不知道是因为上一次被他伤透了心还是事态严峻不想多说,她遮遮掩掩,得过且过,态度敷衍,感情冷漠。
直到这时,赵寅磊才真真切切地体会到,之前姚禹梦面对他的冷淡,得有多么的内心火热,百折不挠,才能一直坚持着,期待着。
可惜,他让她失望了。
也怪他刚才难得的冲动了一次,没有想清楚后果。
以他对她的了解,那句话一出,她是绝对不会再像从前那样对待他的。
这次能给他回复,还回复得十分及时,已经是不知道看在谁的面子上,实属不易了。
好在看起来她似乎确实没什么大碍,从打字的速度到对人的态度都一切如故,赵寅磊从听到消息之后就一直屏住的呼吸,也终于如蒙大赦一般从压抑中解脱出来。
此路不通,他要另寻出路了。
“那就好。”
知道表现的过分关心可能会引来她的异常紧张,他压下萦绕心头的担忧和疑问,简单地回复她之后,转头就去找情报来源肖海洋去了。
手机的另一头,姚禹梦也在屏息凝神地等待着。
她庆幸自己已经测过血压,量过体温,不然现在再去测,数据肯定是偏高的,平白引来同事们的担忧。

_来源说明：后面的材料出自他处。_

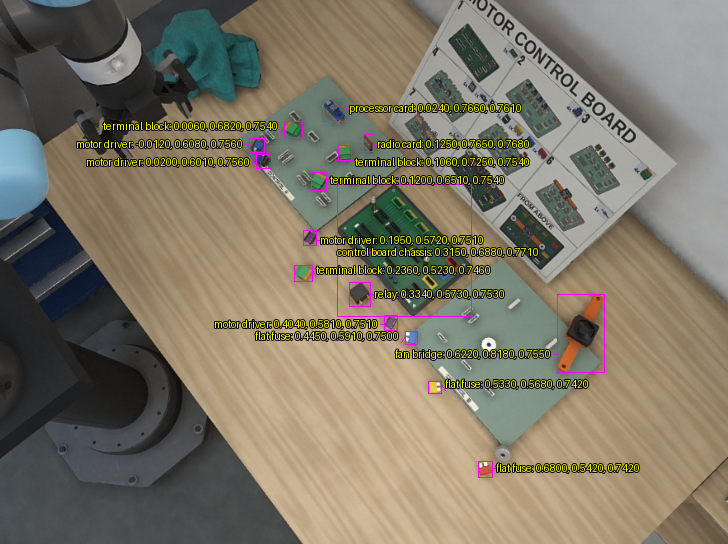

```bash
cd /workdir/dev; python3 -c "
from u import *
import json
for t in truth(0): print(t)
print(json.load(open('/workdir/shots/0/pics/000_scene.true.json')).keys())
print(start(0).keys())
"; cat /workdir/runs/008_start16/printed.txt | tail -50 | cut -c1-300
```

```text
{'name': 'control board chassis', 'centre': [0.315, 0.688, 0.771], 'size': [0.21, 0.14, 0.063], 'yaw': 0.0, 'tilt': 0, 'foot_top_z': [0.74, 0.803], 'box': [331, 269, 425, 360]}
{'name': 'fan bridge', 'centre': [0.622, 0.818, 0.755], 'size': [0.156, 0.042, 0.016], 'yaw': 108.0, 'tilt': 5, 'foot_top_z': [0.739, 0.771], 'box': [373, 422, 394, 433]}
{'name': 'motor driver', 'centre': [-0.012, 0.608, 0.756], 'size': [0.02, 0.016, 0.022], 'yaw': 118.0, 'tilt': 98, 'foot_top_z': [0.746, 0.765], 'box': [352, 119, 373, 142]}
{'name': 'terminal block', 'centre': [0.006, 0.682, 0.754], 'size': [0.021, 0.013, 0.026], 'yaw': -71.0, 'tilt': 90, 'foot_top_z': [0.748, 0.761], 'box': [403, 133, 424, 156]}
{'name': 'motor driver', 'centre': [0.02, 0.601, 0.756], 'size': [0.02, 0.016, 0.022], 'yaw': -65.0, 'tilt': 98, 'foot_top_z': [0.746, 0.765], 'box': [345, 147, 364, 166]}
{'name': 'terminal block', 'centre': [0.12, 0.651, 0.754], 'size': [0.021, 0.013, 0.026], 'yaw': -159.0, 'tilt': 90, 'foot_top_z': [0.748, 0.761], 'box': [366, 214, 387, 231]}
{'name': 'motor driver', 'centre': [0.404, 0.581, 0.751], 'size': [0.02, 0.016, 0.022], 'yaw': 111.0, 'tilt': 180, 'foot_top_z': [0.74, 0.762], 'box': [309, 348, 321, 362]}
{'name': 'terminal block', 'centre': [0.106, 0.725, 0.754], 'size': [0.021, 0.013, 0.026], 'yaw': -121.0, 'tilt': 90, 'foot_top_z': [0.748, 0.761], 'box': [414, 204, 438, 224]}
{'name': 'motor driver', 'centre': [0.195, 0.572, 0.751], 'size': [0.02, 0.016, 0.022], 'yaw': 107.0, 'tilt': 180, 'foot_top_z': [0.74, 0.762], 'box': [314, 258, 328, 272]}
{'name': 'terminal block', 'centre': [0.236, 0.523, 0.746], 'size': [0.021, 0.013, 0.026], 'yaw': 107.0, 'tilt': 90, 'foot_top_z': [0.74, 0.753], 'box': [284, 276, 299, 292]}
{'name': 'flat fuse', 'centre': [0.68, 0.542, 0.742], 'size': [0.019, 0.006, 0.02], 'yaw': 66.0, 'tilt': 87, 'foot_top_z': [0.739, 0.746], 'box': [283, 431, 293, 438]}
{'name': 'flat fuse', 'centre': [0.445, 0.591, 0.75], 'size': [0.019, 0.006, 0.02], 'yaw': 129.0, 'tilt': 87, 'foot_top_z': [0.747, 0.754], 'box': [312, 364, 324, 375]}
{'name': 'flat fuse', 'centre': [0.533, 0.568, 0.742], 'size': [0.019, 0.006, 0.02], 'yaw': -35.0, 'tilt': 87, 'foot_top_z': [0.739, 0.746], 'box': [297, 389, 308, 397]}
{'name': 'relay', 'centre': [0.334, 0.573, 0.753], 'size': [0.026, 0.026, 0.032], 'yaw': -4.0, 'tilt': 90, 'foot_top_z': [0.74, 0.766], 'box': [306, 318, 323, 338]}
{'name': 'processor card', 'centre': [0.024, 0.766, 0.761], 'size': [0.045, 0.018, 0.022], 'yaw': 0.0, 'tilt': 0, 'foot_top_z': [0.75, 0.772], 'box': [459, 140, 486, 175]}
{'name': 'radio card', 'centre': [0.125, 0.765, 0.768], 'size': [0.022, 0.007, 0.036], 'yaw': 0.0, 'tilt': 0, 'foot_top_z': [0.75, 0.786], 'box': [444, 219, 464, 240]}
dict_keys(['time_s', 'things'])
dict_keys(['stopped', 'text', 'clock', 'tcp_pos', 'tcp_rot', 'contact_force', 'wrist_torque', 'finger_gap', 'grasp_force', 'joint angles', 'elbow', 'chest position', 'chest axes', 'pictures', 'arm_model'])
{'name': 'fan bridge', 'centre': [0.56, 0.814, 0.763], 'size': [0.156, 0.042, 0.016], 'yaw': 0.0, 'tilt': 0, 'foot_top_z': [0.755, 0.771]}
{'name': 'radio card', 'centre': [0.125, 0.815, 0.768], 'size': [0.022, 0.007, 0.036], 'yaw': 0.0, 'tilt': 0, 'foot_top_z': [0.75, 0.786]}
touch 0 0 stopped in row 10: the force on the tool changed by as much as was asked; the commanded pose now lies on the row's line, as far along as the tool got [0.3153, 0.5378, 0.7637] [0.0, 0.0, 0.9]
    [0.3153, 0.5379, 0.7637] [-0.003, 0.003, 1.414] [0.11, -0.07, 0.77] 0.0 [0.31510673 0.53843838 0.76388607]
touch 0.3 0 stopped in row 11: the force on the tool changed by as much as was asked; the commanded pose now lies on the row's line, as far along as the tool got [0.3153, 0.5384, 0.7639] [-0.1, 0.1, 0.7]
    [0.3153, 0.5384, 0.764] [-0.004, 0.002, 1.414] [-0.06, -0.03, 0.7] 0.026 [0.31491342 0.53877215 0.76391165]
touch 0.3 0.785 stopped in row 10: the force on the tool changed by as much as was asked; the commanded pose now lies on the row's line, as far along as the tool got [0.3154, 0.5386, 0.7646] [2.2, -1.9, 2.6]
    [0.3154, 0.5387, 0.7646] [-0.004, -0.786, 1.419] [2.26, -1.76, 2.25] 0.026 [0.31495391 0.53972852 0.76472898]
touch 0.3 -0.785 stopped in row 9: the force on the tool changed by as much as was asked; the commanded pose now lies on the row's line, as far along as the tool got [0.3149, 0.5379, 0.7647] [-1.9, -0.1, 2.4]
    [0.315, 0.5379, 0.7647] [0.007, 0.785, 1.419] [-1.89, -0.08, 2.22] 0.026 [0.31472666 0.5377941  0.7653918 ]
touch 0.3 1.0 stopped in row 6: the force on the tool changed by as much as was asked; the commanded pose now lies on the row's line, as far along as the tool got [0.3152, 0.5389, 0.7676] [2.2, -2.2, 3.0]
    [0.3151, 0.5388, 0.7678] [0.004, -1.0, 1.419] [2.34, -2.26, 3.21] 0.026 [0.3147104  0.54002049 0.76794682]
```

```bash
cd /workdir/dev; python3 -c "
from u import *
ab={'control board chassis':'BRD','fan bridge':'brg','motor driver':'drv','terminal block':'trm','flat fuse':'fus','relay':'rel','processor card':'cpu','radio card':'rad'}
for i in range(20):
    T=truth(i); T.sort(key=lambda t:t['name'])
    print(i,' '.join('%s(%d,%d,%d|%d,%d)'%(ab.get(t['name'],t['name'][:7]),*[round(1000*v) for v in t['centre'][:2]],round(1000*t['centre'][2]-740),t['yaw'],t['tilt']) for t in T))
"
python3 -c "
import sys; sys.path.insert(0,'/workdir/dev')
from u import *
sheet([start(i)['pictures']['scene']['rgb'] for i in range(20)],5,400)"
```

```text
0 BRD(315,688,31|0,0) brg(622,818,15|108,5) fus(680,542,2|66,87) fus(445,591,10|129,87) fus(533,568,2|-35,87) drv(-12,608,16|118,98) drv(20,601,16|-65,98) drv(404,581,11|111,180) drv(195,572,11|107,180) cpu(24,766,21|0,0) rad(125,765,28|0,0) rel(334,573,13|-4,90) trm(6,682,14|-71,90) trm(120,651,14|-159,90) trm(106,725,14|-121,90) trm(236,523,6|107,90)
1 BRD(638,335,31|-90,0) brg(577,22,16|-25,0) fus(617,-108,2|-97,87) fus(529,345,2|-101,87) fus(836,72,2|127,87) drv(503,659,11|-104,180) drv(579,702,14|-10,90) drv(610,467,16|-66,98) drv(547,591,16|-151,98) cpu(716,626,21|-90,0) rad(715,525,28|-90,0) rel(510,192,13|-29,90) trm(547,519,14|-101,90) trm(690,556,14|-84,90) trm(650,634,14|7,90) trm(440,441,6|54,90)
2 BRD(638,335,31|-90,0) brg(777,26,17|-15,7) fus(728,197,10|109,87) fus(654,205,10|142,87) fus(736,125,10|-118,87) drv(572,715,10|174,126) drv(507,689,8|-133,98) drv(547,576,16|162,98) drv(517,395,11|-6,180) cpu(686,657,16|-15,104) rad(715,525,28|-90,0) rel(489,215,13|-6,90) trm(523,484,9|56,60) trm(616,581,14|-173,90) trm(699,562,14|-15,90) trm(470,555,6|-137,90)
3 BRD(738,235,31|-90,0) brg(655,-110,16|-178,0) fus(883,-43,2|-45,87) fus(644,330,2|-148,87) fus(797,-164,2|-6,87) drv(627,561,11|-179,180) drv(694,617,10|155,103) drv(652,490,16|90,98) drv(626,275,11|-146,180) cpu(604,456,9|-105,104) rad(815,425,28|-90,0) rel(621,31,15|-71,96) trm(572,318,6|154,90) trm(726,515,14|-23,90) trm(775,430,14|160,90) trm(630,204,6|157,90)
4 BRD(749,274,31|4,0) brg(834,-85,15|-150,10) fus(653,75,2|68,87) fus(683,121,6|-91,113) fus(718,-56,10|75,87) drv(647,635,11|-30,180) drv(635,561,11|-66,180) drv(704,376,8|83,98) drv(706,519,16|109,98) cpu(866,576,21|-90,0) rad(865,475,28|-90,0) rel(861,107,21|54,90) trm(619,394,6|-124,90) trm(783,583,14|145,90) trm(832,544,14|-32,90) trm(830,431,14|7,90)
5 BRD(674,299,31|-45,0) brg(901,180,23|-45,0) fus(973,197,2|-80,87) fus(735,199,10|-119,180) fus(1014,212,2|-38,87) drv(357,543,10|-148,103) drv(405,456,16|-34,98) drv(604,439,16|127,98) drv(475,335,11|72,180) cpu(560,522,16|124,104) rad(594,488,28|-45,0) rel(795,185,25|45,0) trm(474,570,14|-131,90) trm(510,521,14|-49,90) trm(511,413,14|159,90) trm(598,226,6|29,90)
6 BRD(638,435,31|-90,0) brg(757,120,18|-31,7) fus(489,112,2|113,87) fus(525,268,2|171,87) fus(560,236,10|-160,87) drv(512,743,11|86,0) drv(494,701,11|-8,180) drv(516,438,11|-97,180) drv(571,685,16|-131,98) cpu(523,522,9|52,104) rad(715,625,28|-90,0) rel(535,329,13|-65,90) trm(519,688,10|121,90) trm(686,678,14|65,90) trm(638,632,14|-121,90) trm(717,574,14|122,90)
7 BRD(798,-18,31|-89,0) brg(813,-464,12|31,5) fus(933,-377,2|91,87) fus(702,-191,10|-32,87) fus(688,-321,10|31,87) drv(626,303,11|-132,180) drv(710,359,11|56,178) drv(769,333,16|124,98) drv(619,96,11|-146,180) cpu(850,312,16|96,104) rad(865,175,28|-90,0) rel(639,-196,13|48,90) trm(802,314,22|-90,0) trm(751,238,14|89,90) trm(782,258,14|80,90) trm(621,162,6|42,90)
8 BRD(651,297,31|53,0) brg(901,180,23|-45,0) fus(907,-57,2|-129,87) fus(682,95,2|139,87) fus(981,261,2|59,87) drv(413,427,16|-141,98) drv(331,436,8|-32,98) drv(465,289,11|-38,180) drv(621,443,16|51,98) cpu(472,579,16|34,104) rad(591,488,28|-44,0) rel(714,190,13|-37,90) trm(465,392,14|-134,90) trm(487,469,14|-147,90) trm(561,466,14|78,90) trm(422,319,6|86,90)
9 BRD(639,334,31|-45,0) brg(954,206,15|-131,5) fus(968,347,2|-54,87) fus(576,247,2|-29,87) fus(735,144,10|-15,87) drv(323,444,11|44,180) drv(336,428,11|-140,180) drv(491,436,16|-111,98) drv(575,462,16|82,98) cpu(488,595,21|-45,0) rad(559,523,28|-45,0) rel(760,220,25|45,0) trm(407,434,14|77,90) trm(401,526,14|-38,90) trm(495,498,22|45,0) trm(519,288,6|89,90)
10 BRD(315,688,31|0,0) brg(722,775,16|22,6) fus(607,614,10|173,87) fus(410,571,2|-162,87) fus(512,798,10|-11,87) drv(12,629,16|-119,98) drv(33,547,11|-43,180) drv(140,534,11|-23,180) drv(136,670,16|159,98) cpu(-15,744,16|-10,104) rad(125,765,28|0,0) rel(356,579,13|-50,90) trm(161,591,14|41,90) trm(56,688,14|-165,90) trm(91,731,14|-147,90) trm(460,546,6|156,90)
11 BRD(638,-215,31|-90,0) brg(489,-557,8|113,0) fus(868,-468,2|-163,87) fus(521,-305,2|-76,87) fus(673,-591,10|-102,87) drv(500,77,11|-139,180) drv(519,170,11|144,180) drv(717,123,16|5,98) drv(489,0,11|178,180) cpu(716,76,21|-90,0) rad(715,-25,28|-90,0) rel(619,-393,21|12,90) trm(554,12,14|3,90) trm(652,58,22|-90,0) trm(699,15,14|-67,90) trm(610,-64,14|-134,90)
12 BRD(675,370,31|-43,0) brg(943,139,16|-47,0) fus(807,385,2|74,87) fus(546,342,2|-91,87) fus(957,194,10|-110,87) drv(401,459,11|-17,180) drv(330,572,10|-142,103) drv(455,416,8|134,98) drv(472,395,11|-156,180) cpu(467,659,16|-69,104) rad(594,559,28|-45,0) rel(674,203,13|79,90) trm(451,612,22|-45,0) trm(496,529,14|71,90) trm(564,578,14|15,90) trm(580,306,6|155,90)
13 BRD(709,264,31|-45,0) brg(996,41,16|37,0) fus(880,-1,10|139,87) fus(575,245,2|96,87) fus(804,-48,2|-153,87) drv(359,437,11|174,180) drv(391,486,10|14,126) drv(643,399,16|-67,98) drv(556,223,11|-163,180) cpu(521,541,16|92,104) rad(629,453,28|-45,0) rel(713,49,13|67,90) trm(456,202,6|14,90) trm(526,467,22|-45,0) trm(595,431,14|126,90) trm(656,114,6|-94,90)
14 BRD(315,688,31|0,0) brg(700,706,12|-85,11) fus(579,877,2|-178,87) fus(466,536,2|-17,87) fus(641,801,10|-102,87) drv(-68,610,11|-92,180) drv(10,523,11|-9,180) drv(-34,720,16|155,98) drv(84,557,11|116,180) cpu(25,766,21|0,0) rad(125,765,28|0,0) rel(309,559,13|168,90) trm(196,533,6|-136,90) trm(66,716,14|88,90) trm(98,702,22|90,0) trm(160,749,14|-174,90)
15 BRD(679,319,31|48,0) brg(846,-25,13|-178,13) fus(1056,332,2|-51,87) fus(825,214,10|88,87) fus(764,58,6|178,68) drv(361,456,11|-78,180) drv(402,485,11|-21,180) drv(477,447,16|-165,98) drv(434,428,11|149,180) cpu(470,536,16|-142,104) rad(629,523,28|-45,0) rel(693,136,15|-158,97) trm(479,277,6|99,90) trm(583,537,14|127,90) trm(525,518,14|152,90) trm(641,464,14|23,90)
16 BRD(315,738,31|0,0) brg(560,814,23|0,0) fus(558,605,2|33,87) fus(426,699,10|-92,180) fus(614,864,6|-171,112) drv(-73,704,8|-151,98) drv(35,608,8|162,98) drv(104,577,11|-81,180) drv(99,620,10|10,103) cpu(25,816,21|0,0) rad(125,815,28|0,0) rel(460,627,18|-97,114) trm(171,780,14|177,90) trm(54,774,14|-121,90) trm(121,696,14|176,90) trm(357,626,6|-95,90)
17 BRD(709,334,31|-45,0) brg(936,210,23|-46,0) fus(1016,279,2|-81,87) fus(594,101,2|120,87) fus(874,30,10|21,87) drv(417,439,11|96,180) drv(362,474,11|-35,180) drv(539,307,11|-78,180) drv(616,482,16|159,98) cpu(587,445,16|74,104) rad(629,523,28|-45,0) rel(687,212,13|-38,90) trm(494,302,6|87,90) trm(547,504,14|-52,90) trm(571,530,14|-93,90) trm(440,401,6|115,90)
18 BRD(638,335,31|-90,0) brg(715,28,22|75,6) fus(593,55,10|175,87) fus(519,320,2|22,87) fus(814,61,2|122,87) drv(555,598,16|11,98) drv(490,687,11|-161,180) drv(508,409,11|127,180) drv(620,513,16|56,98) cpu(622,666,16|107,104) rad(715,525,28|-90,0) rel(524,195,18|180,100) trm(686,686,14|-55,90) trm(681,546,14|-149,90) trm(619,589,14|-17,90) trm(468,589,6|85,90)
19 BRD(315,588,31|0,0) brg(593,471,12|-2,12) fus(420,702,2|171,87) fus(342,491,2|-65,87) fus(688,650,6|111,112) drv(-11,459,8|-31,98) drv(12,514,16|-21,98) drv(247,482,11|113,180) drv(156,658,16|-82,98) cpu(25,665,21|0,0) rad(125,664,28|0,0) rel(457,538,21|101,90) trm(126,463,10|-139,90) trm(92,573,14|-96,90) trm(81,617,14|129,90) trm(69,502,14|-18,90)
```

赵寅磊一定是听说了什么,才会在这么久之后,第一次主动联系她,想知道她是否安好。
她的情况已经够让人抓心挠肝了,除了医疗队的几个同事她想瞒也瞒不住之外,她的至亲好友没有一个人知道她正处于危险的隔离期,随时有可能发病,有可能身亡,当然也有可能安然无恙。
二十一天的隔离期没到,她就是现实生活中的那只薛定谔的猫,可能活着,也可能死了,甚至没有一个病毒学家或者医学专家能够给她一个确切的百分比,相对准确地估计她死亡的概率是多少。
这种头上时时悬着一把达摩克利斯之剑的感觉,实在煎熬,太过糟心,姚禹梦只想自己默默承担,并不想累及他人,更不用说那个人是和她一样可能身处危险而不自知的赵寅磊。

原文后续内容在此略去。